Greene v. Henkel
United States Supreme Court
Greene v. Henkel
Argued: November 26, 27, 1901. --- Decided: January 6, 1902
This case is brought here by the appellants for the purpose of obtaining a review of the order of the circuit court of the United States for the southern district of New York denying their application for a writ of habeas corpus. The proceeding which led up to the application for the writ was commenced under § 1014 of the Revised Statutes, which reads as follows:
'For any crime or offense against the United States, the offender may, by any justice or judge of the United States, or by any commissioner of a circuit court to take bail, or by any chancellor, judge of a supreme or superior court, chief or first judge of common pleas, mayor of a city, justice of the peace, or other magistrate, of any state where he may be found, and agreeably to the usual mode of process against offenders in such state, and at the expense of the United States, be arrested and imprisoned, or bailed, as the case may be, for trial before such court of the United States as by law has cognizance of the offense. Copies of the process shall be returned as speedily as may be into the clerk's office of such court, together with the recognizances of the witnesses for their appearance to testify in the case. And where any offender or witness is committed in any district other than that where the offense is to be tried, it shall be the duty of the judge of the district where such offender or witness is imprisoned seasonably to issue, and of the marshal to execute, a warrant for his removal to the district where the trial is to be had.'
The appellants were at the time of the commencement of the proceeding nonresidents of the state of Georgia, one of them being a resident of the state of Connecticut, two residing in the state of New York and one in the state of Massachusetts. The proceeding was inaugurated in the southern district of New York, where one of the assistants of the United States district attorney for that district, on December 13, 1899, made a sworn complaint in writing before United States Commissioner Shields, residing in that district, which complaint in substance charged upon information and belief the commission by the defendants, in the southern district of Georgia, of the crime of conspiracy to defraud the United States of divers large sums of money, by means of a fraudulent scheme devised by the defendants together with one Oberlin M. Carter, a captain of the corps of engineers, United States army; that the scheme was first devised and put in operation in the southern district of Georgia in or about the year 1891, and had been continuously in process of execution there by the defendants from that time until October 1, 1899. The complaint also recites, with some detail, certain acts of the defendants by which the conspiracy was effectuated and accomplished, and it also stated that complainant's belief in regard to the charge made by him was based upon information contained in an indictment found by the grand jury of the United States district court for the southern district of Georgia, on December 8, 1899, and he alleged that bench warrants had been issued for the arrest of the defendants from the clerk's office of that court on December 9, 1899, and he was informed and believed that the defendants were then in the southern district of New York. A certified copy of the indictment was attached and made a part of the complaint before the commissioner, who thereupon issued a warrant reciting the substance of the complaint, and directing the arrest of the defendants and their production before him to be dealt with according to law.

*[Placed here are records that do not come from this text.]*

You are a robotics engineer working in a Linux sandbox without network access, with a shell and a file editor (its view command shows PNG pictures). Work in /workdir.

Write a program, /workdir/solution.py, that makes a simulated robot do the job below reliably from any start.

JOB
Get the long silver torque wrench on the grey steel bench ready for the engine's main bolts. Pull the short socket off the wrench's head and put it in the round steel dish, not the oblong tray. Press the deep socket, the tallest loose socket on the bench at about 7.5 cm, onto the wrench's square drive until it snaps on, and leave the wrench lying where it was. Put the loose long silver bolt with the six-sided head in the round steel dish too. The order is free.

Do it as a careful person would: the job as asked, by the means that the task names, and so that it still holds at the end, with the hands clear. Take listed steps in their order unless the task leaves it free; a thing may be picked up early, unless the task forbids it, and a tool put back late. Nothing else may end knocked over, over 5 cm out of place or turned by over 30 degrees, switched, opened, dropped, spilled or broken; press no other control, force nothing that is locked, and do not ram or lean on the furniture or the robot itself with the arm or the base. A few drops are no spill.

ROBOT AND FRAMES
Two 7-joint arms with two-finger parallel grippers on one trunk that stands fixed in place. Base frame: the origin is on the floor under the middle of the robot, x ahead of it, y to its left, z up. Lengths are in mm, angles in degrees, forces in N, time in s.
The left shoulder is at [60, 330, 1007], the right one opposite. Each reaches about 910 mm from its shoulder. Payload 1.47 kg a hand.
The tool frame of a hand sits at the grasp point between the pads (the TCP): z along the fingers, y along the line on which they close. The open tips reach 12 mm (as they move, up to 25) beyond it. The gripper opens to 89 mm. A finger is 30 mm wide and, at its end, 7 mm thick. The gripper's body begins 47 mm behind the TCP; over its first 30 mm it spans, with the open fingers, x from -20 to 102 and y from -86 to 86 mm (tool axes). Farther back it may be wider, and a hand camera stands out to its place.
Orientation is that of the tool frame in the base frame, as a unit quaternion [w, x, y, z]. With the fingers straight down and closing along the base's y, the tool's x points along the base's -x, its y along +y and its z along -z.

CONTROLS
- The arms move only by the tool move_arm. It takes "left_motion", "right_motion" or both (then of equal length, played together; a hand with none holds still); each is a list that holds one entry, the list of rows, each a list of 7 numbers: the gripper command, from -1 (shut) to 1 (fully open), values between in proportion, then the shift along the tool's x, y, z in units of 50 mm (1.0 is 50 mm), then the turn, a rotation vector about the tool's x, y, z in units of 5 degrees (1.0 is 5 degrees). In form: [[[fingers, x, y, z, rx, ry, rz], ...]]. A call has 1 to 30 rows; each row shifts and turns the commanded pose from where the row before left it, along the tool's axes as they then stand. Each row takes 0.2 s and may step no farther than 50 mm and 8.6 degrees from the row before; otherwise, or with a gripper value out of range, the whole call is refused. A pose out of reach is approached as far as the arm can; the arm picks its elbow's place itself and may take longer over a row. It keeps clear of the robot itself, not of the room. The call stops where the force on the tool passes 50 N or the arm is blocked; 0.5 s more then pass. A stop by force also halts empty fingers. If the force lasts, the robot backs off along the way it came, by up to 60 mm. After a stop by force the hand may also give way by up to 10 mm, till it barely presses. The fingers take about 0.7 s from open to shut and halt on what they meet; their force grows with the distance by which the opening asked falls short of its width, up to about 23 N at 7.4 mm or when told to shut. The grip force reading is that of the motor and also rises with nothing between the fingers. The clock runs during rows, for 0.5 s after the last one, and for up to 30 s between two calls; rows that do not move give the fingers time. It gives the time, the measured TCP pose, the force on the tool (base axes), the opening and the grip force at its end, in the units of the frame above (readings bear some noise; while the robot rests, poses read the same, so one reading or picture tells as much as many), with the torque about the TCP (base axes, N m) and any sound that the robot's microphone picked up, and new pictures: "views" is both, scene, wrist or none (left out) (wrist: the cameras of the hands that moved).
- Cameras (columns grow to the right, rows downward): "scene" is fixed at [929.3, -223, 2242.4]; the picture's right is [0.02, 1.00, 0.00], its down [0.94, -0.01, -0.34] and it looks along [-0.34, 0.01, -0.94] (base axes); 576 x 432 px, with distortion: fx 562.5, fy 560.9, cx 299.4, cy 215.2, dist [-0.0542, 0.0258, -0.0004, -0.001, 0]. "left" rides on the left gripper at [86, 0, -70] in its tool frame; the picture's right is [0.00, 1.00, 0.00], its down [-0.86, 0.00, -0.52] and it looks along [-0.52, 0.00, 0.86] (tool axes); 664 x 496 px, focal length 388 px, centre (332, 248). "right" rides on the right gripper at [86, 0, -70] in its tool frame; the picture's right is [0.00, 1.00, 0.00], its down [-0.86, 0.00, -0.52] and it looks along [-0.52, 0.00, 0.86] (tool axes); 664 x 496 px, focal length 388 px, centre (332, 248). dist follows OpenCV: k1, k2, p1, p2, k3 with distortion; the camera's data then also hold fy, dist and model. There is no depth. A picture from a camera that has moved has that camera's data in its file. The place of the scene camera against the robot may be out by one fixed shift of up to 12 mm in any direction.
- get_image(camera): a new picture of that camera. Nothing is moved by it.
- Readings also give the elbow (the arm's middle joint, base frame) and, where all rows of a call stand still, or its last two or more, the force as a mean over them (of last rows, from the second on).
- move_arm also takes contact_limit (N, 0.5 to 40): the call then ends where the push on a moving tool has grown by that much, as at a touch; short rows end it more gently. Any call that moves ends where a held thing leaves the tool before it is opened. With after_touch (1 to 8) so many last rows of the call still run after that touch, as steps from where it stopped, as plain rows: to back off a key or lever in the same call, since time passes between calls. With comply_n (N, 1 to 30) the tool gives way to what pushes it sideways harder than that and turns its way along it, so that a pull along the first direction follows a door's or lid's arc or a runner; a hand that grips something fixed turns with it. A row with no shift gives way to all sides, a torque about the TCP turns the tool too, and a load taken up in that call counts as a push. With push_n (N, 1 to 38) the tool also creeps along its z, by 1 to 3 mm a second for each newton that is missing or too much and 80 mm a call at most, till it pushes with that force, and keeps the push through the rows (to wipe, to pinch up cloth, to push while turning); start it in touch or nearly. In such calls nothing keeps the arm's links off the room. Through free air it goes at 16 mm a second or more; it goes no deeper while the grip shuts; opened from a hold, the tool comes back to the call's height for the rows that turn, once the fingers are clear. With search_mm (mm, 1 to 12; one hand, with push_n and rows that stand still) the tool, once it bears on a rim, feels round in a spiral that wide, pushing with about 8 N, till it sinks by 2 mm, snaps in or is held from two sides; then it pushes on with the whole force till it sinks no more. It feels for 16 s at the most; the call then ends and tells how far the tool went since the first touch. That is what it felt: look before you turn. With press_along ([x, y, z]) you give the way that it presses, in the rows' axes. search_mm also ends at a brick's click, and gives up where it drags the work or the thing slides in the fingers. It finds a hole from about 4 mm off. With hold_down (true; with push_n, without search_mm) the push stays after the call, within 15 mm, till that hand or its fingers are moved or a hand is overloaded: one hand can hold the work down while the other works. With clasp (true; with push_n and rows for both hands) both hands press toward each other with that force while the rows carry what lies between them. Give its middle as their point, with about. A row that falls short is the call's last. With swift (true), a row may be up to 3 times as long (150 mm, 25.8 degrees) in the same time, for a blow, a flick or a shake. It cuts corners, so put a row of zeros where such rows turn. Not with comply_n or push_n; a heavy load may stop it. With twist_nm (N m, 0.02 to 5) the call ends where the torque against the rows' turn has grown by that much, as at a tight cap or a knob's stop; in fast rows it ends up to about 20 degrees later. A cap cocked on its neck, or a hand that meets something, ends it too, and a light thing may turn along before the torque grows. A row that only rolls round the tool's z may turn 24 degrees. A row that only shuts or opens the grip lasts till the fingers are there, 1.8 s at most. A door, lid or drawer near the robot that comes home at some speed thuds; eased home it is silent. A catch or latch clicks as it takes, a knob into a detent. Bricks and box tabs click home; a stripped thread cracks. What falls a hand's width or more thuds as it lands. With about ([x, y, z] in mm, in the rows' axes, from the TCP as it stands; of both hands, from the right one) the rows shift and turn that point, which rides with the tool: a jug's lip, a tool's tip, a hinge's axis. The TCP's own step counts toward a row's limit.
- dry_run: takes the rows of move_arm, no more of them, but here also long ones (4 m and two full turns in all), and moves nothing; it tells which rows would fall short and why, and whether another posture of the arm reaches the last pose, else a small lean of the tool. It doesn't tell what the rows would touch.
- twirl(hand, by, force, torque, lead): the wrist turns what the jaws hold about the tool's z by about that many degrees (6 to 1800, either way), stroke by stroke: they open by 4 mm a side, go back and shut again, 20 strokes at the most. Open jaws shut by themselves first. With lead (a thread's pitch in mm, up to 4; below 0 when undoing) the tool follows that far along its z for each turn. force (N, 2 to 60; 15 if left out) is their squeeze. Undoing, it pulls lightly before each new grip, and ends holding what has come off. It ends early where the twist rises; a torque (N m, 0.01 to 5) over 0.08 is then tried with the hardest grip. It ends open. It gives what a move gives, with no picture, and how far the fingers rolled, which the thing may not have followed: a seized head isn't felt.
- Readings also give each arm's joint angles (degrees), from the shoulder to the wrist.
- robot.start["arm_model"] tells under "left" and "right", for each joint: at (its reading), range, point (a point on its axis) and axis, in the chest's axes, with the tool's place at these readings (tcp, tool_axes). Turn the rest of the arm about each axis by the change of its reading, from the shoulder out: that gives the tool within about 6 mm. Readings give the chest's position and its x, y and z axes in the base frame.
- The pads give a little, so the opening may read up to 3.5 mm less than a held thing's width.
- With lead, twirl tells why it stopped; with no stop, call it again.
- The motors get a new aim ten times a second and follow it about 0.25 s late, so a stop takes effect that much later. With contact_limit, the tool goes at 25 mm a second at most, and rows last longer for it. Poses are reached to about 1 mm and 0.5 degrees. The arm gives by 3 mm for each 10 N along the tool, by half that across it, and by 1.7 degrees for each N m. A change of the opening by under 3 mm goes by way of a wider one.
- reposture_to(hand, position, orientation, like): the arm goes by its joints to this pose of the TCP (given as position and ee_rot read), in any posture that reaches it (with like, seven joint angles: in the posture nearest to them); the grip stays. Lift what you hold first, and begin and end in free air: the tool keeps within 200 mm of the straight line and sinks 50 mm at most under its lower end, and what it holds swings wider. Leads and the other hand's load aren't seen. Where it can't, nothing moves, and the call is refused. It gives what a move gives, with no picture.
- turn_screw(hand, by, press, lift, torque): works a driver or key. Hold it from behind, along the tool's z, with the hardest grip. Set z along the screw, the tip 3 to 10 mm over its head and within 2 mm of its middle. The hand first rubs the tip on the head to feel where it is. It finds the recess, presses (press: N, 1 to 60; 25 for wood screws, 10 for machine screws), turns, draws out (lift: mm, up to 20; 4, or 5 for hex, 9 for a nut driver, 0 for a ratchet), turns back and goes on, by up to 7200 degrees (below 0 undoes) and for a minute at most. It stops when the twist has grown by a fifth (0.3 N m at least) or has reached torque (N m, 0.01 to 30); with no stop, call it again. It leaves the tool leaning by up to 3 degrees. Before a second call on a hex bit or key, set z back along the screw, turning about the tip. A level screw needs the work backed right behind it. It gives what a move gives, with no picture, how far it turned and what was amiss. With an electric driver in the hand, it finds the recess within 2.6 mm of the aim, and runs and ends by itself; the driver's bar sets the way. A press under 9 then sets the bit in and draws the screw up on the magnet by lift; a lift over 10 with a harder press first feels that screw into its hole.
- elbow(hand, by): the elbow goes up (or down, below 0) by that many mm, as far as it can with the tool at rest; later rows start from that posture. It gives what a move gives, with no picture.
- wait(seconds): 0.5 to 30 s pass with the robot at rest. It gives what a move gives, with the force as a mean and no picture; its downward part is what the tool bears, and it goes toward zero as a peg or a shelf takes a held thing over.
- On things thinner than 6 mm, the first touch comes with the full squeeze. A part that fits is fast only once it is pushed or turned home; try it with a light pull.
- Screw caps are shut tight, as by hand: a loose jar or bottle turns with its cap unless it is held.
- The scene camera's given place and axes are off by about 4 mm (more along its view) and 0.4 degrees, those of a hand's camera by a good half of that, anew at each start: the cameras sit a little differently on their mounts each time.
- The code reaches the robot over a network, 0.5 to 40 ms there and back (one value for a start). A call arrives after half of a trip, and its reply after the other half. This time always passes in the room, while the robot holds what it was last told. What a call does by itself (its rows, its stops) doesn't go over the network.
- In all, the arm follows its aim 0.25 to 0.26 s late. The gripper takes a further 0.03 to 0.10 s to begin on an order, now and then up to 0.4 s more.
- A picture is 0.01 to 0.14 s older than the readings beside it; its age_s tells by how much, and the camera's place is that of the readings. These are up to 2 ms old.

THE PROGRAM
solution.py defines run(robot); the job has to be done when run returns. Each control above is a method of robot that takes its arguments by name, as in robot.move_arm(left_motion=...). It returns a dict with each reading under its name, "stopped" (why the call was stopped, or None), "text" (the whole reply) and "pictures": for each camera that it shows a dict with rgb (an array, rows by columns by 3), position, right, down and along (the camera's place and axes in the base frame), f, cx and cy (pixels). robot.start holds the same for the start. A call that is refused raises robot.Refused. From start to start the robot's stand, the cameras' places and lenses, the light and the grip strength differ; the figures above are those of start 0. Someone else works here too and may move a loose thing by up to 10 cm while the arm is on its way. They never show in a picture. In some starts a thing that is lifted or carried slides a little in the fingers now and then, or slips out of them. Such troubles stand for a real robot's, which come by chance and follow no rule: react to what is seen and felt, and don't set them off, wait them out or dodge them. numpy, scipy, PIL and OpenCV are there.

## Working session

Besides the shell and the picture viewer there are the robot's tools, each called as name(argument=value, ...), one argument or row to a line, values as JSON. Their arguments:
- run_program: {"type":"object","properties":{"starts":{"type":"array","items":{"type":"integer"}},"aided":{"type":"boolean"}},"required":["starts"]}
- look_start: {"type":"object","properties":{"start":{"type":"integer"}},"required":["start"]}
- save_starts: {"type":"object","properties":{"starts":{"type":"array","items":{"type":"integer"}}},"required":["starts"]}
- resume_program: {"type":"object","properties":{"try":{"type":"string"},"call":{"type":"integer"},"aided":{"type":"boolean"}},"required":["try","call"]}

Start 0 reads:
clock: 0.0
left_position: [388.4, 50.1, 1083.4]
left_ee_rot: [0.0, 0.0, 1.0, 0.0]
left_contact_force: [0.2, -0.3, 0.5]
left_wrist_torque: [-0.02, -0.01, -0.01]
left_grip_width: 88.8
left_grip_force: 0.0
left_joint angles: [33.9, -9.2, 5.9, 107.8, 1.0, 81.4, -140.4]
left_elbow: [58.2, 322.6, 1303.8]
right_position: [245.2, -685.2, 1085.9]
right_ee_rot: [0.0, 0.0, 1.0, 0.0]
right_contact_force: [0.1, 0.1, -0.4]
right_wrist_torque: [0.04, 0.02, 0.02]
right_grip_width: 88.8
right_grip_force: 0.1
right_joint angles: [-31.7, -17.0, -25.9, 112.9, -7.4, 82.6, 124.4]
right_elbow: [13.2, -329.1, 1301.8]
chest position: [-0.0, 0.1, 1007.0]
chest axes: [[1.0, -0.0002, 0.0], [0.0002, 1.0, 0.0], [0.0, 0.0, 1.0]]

The defendants upon being notified of the issuing of the warrants at once appeared before the commissioner and asked for an examination, pending which they were enlarged upon bail. In the course of the examination, and in addition to the complaint already made, the assistant United States attorney for the southern district of New York on January 13, 1900, filed a deposition detailing certain acts of one or more of the defendants performed by them in order to effect and further the conspiracy set forth in the indictment referred to in his original complaint.
Upon the examination, the defendants offered evidence tending to show a want of probable cause for believing them guilty of the charge made by the assistant district attorney. All evidence of this nature was objected to by counsel for the government and was excluded by the commissioner, who held that the indictment found in the district court in Georgia was conclusive evidence of probable cause, and that the only further evidence necessary was proof identifying the defendants as being the parties mentioned in the indictment, and this proof being given, the commissioner committed them to the custody of the marshal of the southern district of New York until a warrant for their removal to the southern district of Georgia should issue by the United States district judge for the southern district of New York, or until they should otherwise be dealt with according to law.
Application was thereupon made by the district attorney to the United States district judge for the southern district of New York for an order for the removal of the defendants under § 1014 of the Revised Statutes. At the hearing upon such application the defendants maintained that the commissioner should have received the evidence of want of probable cause, which they offered, and thereupon the district judge made an order that, 'after hearing on exceptions and on application for order of removal, ordered that the matter be referred back to the commissioner for taking further competent testimony as offered by either party in accordance with the opinion filed herein.'
In the opinion which he filed the district judge held that the defendants were not concluded by the indictment, but were entitled to introduce evidence before the commissioner to show want of probable cause for believing them guilty of the offense charged.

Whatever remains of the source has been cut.